Dáil debates

Wednesday, 8 October 2008

Unemployment: Motion (Resumed)

 

7:00 pm

Photo of Leo VaradkarLeo Varadkar (Dublin West, Fine Gael)

I welcome the motion from the Labour Party. The Fine Gael amendment reads:

to delete all words after "employment" in the second last paragraph and substitute the following paragraphs:

"—access to a local employment service for every unemployed person;

maintaining investment in NDP projects that will improve our competitiveness such as metro and broadband;

a total overhaul of FÁS to ensure that training and upskilling programmes are effective in terms of outcome and efficient in the use of tax-payers money;

embarking on a radical programme to reduce the administrative cost of regulation by 25% using the International Standards Cost Model."
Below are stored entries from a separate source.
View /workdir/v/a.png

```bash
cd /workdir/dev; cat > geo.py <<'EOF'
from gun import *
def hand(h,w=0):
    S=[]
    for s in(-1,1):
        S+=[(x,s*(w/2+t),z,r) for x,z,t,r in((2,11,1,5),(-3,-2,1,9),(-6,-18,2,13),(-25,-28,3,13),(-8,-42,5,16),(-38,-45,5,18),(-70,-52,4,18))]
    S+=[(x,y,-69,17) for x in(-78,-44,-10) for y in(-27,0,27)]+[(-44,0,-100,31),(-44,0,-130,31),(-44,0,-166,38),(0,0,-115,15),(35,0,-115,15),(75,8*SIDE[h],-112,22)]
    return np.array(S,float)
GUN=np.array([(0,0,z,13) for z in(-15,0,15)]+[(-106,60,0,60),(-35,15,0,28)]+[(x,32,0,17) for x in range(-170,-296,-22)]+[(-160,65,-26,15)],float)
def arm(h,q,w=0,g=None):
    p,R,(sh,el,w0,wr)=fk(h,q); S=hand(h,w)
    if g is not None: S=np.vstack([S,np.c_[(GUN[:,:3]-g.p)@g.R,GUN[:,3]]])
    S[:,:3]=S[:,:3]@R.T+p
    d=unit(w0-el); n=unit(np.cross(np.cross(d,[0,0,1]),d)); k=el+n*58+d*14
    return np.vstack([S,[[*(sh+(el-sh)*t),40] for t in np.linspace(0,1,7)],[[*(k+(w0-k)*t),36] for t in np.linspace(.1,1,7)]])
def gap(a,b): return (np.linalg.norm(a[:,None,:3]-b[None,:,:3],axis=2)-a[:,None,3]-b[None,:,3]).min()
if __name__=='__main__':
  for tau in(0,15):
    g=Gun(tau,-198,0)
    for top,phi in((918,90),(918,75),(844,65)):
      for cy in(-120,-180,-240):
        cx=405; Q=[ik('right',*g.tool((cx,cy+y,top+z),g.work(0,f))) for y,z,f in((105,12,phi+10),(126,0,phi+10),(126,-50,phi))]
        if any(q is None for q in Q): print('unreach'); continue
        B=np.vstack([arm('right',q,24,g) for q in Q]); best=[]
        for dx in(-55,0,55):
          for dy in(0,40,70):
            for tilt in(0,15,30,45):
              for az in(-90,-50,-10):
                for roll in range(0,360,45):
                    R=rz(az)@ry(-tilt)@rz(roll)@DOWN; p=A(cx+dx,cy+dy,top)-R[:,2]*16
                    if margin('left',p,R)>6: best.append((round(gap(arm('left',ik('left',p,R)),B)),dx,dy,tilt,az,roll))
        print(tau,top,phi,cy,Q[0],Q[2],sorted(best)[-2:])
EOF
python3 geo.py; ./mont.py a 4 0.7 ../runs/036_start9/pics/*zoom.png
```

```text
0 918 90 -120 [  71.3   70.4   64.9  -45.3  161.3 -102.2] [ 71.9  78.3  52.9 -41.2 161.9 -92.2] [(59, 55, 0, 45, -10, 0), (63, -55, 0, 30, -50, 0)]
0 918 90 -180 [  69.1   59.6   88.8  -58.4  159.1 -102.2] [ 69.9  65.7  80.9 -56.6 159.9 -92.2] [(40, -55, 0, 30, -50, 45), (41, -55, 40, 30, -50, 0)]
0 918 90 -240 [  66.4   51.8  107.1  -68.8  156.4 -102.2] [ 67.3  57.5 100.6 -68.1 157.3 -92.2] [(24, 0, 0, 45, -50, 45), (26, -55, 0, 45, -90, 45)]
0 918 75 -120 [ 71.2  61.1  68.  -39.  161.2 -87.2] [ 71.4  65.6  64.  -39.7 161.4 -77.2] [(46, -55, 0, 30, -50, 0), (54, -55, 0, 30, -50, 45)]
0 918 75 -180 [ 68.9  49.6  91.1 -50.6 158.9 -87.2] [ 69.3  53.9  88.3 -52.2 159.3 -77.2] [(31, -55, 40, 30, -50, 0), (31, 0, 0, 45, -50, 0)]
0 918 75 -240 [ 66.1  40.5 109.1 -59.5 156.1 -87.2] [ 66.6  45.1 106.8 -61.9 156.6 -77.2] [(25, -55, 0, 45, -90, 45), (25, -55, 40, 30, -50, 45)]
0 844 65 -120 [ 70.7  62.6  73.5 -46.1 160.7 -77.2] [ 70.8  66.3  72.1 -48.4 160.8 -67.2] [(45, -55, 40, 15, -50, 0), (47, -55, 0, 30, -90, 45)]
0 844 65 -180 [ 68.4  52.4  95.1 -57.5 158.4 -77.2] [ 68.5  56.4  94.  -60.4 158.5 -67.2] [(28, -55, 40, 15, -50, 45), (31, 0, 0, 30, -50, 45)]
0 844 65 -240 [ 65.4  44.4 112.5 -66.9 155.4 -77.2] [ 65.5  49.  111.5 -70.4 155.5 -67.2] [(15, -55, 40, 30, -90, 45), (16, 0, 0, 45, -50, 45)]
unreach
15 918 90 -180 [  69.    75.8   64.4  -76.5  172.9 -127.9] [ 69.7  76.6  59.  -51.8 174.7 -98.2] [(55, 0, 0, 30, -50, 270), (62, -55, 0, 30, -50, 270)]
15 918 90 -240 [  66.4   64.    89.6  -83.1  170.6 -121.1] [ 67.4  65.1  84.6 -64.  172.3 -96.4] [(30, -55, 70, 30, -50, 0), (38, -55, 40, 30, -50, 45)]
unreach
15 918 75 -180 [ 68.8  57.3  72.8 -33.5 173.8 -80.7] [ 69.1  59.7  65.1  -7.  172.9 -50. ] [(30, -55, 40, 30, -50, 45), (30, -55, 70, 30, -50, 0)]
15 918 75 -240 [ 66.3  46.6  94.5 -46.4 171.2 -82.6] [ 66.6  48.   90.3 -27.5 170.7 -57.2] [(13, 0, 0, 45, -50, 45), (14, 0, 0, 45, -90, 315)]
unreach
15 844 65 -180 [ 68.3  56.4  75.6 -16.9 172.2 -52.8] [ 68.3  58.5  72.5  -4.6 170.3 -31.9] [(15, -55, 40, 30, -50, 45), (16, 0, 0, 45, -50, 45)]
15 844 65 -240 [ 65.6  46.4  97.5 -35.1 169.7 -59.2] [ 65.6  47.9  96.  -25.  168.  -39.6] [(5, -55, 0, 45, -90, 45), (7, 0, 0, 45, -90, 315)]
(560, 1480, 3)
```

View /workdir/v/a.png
There is no question that the current position regarding unemployment is very worrying as there are now over 240,000 people on the live register. It will clearly break 250,000 by next month and by January it will be over 270,000, meaning the numbers signing on will be higher than when former Deputies John Bruton and Dick Spring left power 11 or 12 years ago.

At 6.1% — the standardised unemployment rate, which is the internationally comparable figure — our unemployment is now higher than in America, the United Kingdom, Canada, the Netherlands, Denmark, Singapore, the Czech Republic, Japan, Israel, Luxembourg and Norway. I could go on. It is pretty clear that within the next few months we will overtake Italy, and within the next year we will probably overtake France and Germany as well. Once again we are becoming a country of relatively high unemployment.

I welcome the Labour motion, which I agree with thoroughly. I concur that a major school building programme could help employment and I agree with the proposal on a national insulation scheme. I have always been between two minds with the county enterprise boards but Deputy English has convinced me on that point, as well as the lead-in time for the back to education allowance. Deputy Enright will comment on that, as well as the community employment schemes.

Some 25,000 people are now involved in such schemes and to be honest, they statistically have little value as an active labour market measure. They have very strong and important value in terms of social employment. Members of my extended family who suffer from mental illness have done very well on community employment schemes and there may well be a case over the coming months and years to begin increasing the number of such schemes again, particularly as one considers welfare payments are largely being replaced with payments for doing something. There is a strong case for this, particularly if the schemes are freed from the dead hand of FÁS, which adds additional costs and little benefit. I expect local authorities would do a much better job.

There is probably only one small aspect of the Labour Party motion I do not agree with, the proposal to improve access to the jobs initiative. This initiative is really being abandoned by Government and rightly so. The entry is closed and the scheme is being scaled down, which is the right measure. It was so ineffective in getting long-term unemployed people back to work that a decision was made to cancel it, which was correct. If we are to act on the long-term unemployed, we must do something new. To bring back a scheme that cost a fortune and did not work would not be something I would not agree with.

Our amendment would add some ideas, as dealing with unemployment will not just be about State supports and spending. We will also have to create the environment of job creation. When this Government took power 11 or 12 years ago, Ireland was a great place to employ people. Our costs were low and there was an available work force with the skills to match but that is all being eroded. The basis for the Celtic tiger economy has been worn away over the last ten years. We have provided one or two things to help.

The first is ongoing investment in the national development plan projects, especially those that make sense such as school building, the metro and broadband in particular. That is another area where we have fallen behind. When the rainbow Government left power we were the fourth most competitive economy in the world. Today, according to the World Economic Forum, we lie in 22nd place despite the efforts of the National Competitiveness Council and all the talk we heard from the Ministers, Deputy Micheál Martin and Mary Coughlan, over the years. They have achieved nothing with respect to improving competitiveness in the past six years, an indictment of the way our economy has been run.

We have identified the issue of regulation and the use of the standard cost model in particular. This will first assess the cost of regulation to business and then bring it down.

Unemployment is without doubt a growing and real problem. I am disappointed with the blasé response we have received from Ministers to date and welcome the motion from the Labour Party. I particularly welcome that it is full of ideas and suggestions as to what we can do to help people who are losing their jobs, as they will suffer the most in the coming months. All of us with jobs will pay a little bit more, those on welfare will get a little more but the people who will really suffer are those who are losing their jobs. They will lose perhaps 75% of their income almost overnight. That is where we should focus our concern.

This debate really shows a difference between Labour, which has suggested so many good ideas; Fine Gael, which has made some suggestions also; and a Government which has not taken a single initiative in the last year to deal with the crisis.